В зале акварели — совсем другой настрой. Устав от напряжённой энергетики цветоформ (хотя о каждой из картин можно было бы написать небольшое философское эссе), зритель погружается в аквариум достаточно тёплых (для Глеба) цветовых обертонов. Мы встречаем там дорогие полуузнаваемые предметы прошлого — исчезающее племя чайников и бидонов и простой, как четырёхугольник, вид кружек. Парой птичек слетает на стол пара фруктов — груш, слив, почти всегда пара. Но все эти предметы — просто поводы для его игры с материалом, с собственной, Глебовой, колористической гаммой и физикой. Натюрморты неизлечимо графичные, с лёгкими росчерками носиков и горлышек, с арабесками форм и тональными «прятками». Их цель — уловить неуловимое совершенство в полутёмной прозрачности акварельного зрачка, поймать поющее пятно, настолько совершенное, что как будто ты вдруг «это вспоминаешь». Глаз зрителя тут же понимает такие комбинации на уровне подсознания. В этом стиль его акварелей похож на стиль его однокурсницы, художницы Ирины Гатиной-Обрусник, при всей разнице их «цветовидения». Его пейзажи — ловцы солнечного света и воздушных настроений, от задумчиво‑монохромного до звеняще-мажорного, особенно хороши вертикальные облака над церковью («Елабуга», 2019.)

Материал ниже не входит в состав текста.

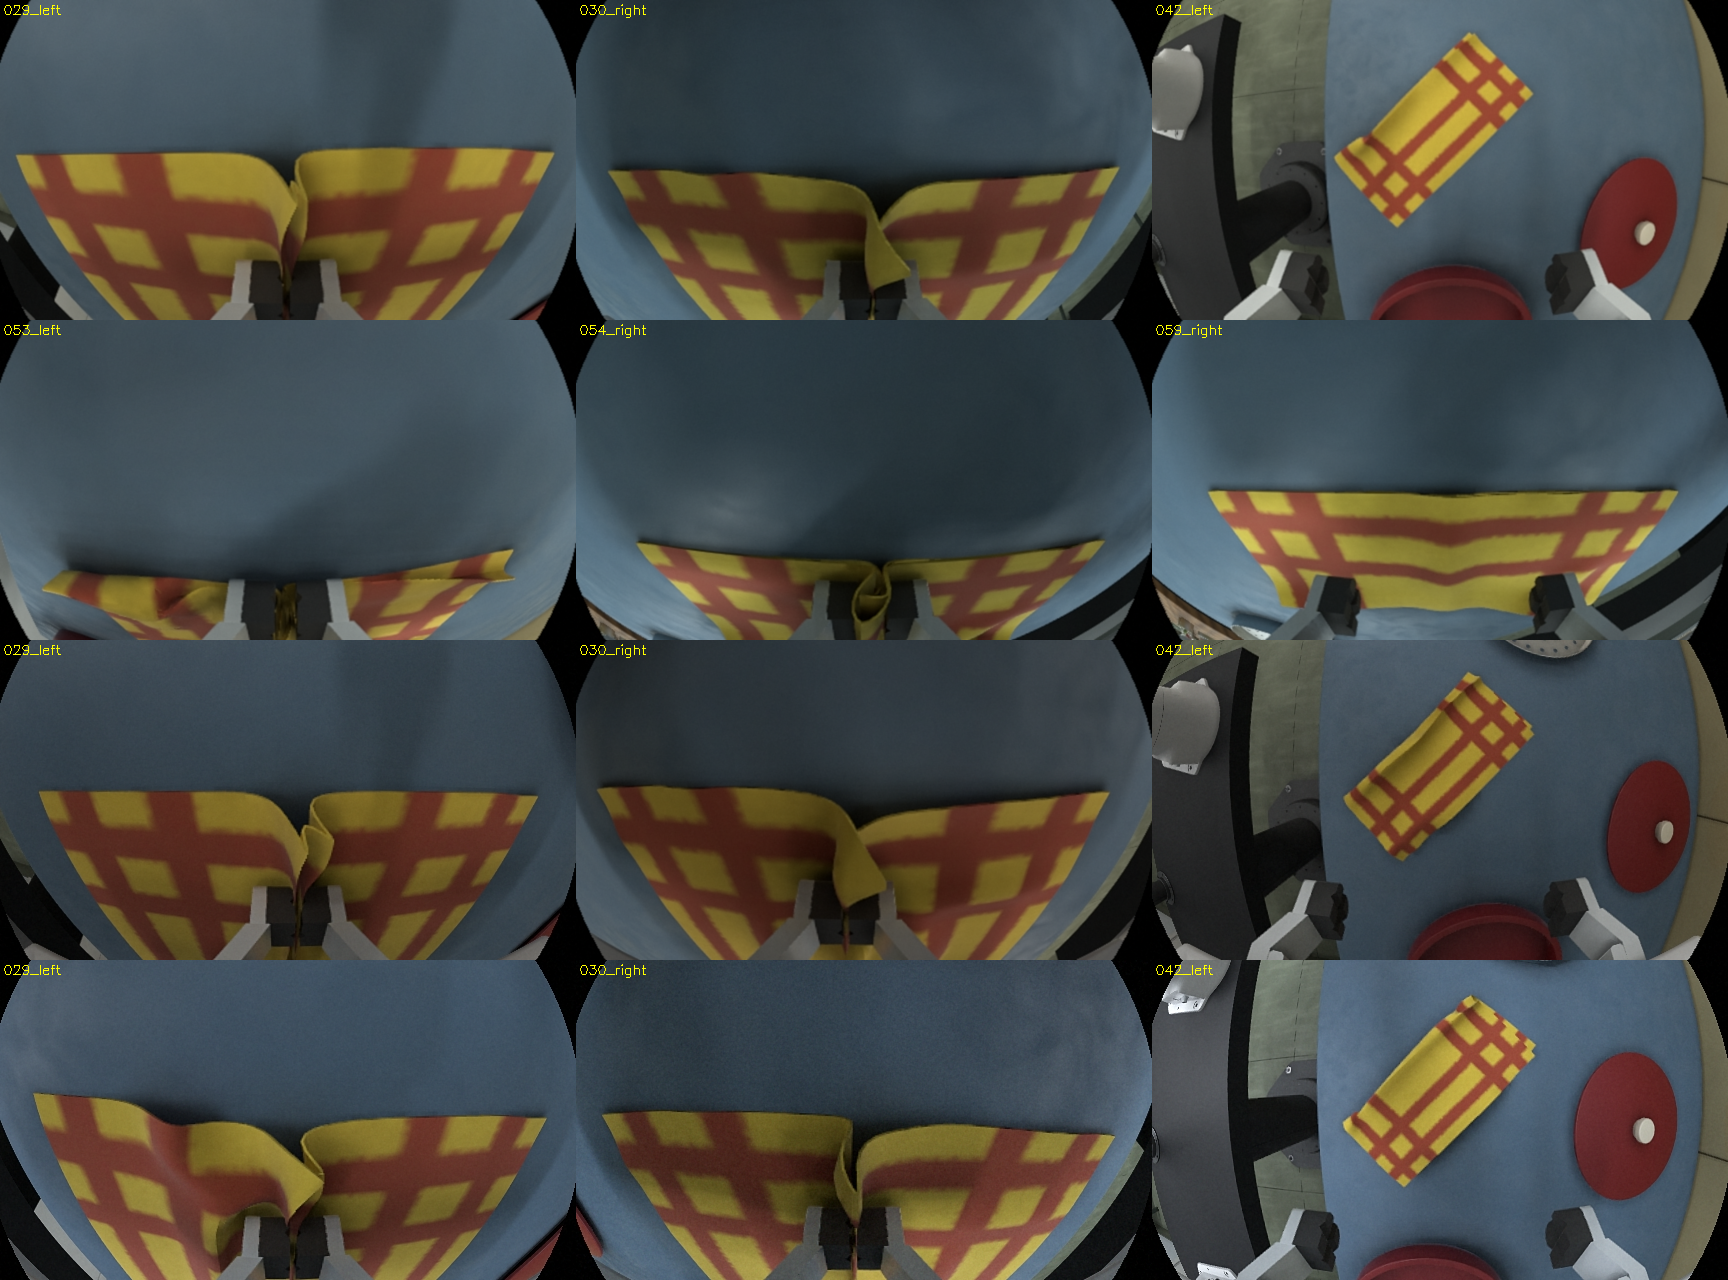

Глеб Голубев не холоден и прагматичен, он строг и логичен, как и подобает настоящему учителю. (Надо было видеть на выставке горящие радостью и любовью глаза его учеников из «художки», чтобы понять, какой он учитель.) В то же время он любитель пошутить и с формой, и над законами физики (пример — кружка на одной из акварелей, которая вообще-то не может устоять на таком краешке стола, но она стоит). За его геометризацией — сдерживаемый крик неравнодушной души, облечённой в отточенную и завершённую фразу.
В литературе физмата существует понятие «свободный вектор» (см. справочник по аналитической геометрии). Вектор тяги есть в реактивных двигателях. Но мы не будем углубляться в эти материи, иначе придут на ум ещё более сложные понятия, такие как «фазовые пространства» и « бинарное отношение», возможно, касающиеся его творчества. Пусть это будет свободный вектор мастерства, устремлённый в неизвестность, образующий поля и вихри, и пусть они захватят зрителя.